In her speech, Liu briefly touched on the major turning points in China’s history, observing that this year marks the 40th anniversary of Henry Kissinger’s historic first trip to China — a diplomatic move that Liu says caused a national shift in attitude and opened the country up to “fully embrace the world.”
Liu said China is today actively seeking partnerships with leading universities and research institutions around the world in an effort to improve innovation in areas such as energy and the environment. She added that such partnerships would help the country meet key national goals, including a government pledge to reduce greenhouse gas emissions 45 percent by 2020.
Liu hopes China’s international collaborations will increase the level of education across the country. Last year, students from Shanghai made international headlines when they outscored all other countries in standardized math and science exams. While Liu praised their performance, she described educational development as “uneven” throughout the country. She said Chinese students today deal with too much pressure, both from home and school, and referenced author Amy Chua’s polarizing book, Battle Hymn of the Tiger Mother, in illustrating a typical strict Chinese upbringing.
“In China, parents admire the American way, and want a freer environment for their children,” Liu said. “A marriage between the U.S. and China would create the best educational system in the world.”

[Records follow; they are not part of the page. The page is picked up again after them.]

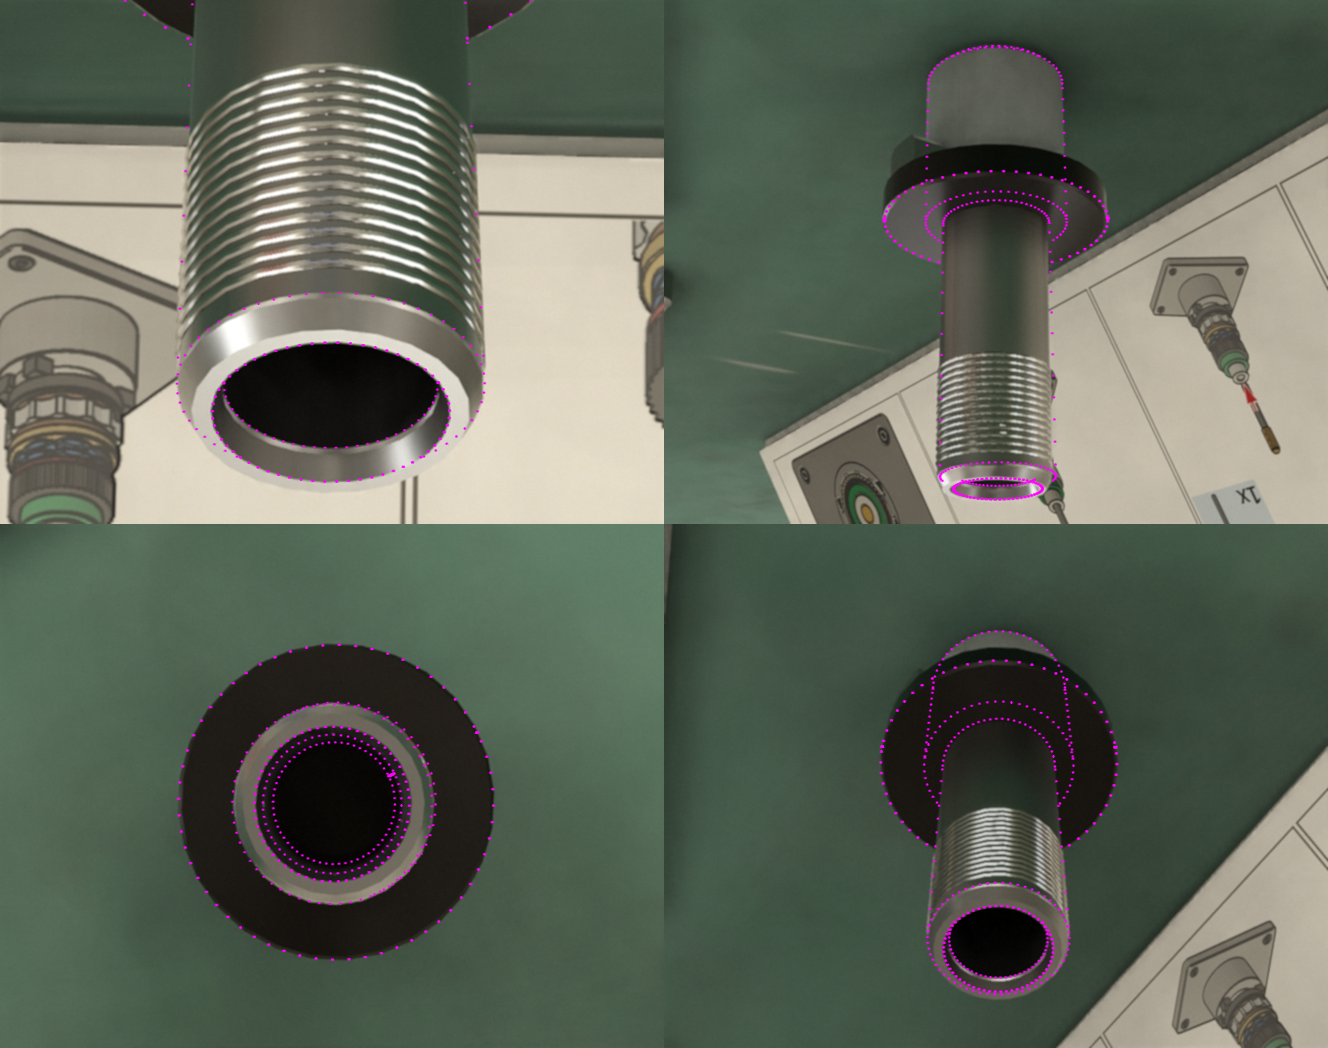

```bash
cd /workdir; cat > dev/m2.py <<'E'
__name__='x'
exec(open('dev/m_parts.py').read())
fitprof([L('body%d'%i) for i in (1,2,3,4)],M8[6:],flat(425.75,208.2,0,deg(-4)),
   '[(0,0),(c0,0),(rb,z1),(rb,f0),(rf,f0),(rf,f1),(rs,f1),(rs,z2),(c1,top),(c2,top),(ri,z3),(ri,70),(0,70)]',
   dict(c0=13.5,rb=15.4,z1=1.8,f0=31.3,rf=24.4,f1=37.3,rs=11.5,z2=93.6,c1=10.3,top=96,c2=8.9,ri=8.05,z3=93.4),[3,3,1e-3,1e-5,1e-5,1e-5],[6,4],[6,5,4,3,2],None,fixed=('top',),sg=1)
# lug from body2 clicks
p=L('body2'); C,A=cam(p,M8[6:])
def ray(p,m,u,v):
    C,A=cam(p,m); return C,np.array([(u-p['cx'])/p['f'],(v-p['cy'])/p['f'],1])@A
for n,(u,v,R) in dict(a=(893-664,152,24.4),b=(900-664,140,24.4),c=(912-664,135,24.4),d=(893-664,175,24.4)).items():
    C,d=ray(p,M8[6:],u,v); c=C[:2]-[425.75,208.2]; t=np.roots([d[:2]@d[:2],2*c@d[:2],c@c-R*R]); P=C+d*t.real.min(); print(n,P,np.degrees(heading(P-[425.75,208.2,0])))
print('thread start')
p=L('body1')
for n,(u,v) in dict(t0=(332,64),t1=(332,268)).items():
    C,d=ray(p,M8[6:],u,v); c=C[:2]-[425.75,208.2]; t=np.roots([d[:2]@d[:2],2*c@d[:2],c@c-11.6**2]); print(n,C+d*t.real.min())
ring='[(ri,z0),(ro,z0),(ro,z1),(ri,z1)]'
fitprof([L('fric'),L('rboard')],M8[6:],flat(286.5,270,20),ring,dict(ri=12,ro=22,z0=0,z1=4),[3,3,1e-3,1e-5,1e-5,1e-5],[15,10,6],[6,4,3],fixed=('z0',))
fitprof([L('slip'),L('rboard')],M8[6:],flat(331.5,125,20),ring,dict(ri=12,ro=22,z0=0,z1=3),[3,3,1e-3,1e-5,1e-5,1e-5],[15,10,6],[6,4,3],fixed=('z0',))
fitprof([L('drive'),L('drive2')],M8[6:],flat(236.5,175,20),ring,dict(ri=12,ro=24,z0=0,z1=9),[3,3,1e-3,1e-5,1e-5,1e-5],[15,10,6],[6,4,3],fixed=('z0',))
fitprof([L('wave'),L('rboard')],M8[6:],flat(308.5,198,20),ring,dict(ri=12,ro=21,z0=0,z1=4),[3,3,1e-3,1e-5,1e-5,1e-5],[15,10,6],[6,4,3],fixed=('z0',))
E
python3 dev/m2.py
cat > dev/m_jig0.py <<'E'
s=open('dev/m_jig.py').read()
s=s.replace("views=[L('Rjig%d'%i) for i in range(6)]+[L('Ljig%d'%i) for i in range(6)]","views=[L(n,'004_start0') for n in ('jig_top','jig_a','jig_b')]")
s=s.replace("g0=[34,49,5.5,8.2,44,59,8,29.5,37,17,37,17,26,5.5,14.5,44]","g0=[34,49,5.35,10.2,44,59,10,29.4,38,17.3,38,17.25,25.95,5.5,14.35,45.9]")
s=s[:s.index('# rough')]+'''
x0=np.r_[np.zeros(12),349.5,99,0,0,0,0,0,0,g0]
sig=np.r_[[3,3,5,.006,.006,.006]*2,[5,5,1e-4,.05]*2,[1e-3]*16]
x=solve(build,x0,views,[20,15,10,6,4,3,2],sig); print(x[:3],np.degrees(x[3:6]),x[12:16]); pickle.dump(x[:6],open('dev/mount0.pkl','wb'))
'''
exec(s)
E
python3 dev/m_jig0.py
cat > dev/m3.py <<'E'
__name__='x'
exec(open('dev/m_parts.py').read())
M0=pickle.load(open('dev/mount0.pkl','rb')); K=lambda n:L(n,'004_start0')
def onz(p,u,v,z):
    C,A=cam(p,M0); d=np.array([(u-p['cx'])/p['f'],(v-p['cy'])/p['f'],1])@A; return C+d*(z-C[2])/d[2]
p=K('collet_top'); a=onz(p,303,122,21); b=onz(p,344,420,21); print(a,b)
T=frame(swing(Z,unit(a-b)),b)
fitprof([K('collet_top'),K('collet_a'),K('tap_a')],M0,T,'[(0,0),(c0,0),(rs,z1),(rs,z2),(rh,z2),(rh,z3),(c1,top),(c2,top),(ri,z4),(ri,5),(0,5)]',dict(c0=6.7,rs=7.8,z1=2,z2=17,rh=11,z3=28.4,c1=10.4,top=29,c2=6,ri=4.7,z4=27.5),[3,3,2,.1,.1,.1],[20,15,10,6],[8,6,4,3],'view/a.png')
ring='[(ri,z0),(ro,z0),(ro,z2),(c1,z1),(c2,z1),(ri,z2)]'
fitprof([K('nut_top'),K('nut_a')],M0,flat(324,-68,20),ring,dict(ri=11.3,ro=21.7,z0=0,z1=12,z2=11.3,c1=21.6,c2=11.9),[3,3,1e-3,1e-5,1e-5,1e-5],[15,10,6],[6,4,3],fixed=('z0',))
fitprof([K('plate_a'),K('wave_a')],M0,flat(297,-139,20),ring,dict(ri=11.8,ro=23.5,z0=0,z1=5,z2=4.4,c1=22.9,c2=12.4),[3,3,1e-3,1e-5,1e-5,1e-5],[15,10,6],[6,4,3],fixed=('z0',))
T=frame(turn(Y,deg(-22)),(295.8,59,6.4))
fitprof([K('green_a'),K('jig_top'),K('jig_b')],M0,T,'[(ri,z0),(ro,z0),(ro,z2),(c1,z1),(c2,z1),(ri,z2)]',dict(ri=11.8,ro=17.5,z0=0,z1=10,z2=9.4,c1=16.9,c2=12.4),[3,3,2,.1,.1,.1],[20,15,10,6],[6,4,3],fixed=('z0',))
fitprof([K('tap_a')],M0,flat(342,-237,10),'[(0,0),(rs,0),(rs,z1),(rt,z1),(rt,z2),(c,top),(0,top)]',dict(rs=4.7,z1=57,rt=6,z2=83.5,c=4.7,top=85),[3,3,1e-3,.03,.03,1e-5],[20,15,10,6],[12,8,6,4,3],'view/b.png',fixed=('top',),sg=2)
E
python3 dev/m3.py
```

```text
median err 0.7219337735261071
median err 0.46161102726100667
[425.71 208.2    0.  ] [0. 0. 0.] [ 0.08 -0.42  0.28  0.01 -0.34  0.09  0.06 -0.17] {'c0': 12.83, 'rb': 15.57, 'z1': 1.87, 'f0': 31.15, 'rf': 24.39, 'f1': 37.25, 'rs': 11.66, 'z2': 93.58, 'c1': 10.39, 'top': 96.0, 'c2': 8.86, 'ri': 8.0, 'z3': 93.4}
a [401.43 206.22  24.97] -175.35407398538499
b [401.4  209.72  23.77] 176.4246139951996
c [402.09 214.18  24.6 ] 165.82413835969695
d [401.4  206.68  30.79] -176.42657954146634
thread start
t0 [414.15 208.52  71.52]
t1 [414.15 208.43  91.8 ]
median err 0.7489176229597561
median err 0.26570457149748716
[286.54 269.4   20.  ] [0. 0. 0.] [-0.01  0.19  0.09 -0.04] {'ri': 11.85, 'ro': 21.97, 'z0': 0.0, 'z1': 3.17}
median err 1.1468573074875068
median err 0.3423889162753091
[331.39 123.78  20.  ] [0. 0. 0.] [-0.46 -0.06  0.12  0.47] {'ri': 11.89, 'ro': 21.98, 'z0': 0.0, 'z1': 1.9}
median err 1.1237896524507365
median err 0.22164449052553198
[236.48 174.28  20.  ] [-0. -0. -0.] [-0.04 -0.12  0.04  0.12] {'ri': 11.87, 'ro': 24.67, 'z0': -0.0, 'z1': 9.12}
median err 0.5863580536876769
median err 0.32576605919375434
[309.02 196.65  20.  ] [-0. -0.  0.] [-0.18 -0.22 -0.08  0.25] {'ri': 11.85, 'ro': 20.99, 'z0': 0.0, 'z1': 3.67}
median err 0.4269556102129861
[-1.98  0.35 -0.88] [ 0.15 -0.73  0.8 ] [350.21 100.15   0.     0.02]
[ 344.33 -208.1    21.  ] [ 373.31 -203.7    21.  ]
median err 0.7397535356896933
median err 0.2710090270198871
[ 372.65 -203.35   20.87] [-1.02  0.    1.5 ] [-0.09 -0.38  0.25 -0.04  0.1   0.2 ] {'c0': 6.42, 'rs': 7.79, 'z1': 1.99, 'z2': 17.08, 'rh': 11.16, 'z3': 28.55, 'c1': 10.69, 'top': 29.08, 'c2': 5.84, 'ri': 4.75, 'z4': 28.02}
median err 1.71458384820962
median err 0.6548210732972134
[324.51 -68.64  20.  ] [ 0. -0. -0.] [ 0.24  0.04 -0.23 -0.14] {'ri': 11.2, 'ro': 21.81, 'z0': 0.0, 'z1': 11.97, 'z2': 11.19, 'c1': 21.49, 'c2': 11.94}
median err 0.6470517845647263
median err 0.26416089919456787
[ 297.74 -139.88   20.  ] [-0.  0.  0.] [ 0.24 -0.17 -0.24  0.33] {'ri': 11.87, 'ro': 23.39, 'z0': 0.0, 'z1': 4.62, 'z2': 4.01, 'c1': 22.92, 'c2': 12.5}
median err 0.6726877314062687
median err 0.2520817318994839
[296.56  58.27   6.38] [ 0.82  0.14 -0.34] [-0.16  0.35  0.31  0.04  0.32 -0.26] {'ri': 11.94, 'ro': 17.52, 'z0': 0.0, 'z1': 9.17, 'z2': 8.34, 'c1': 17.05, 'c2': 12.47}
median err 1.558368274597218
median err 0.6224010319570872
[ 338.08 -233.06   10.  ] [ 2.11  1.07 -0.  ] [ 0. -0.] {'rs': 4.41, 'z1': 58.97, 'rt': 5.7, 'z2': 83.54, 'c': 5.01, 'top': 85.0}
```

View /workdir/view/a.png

As a final token of friendship, Liu and her delegation presented MIT with a large Chinese scroll, painted by a professor at Tsinghua University, depicting galloping horses. Liu said the horse has long been regarded in China as a symbol of strength, vitality and success. She added that the animal also has special significance for MIT.
“There are many idioms in China describing success using horse as a metaphor, and ‘ma,’ which is the Chinese pronunciation for ‘horse,’ has the same pronunciation as ‘Massachusetts,’” Liu said. “So we wish MIT every success in the next 150 years, and we hope that MIT will go from strength to strength in the future.”